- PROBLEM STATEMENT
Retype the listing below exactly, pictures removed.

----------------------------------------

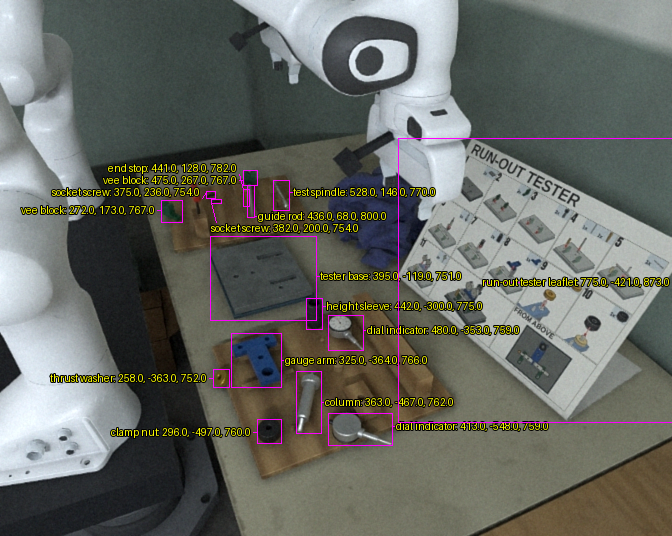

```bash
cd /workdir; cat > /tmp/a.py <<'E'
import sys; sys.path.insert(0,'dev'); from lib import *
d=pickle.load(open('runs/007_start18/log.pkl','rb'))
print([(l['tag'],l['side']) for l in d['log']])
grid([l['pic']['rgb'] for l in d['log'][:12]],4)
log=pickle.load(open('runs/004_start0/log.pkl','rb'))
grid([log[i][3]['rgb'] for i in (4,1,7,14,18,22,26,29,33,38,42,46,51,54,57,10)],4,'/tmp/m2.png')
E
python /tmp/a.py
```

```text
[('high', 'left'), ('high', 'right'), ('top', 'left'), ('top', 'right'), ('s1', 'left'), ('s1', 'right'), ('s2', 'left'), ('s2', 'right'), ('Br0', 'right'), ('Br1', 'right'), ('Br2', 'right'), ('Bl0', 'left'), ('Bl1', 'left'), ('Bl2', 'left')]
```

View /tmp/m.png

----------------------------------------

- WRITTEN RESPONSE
```bash
cd /workdir; cat > /tmp/a.py <<'E'
import sys; sys.path.insert(0,'dev'); from lib import *
d=pickle.load(open('runs/007_start18/log.pkl','rb'))
print([(l['tag'],l['side']) for l in d['log']])
grid([l['pic']['rgb'] for l in d['log'][:12]],4)
log=pickle.load(open('runs/004_start0/log.pkl','rb'))
grid([log[i][3]['rgb'] for i in (4,1,7,14,18,22,26,29,33,38,42,46,51,54,57,10)],4,'/tmp/m2.png')
E
python /tmp/a.py
```

```text
[('high', 'left'), ('high', 'right'), ('top', 'left'), ('top', 'right'), ('s1', 'left'), ('s1', 'right'), ('s2', 'left'), ('s2', 'right'), ('Br0', 'right'), ('Br1', 'right'), ('Br2', 'right'), ('Bl0', 'left'), ('Bl1', 'left'), ('Bl2', 'left')]
```

View /tmp/m.png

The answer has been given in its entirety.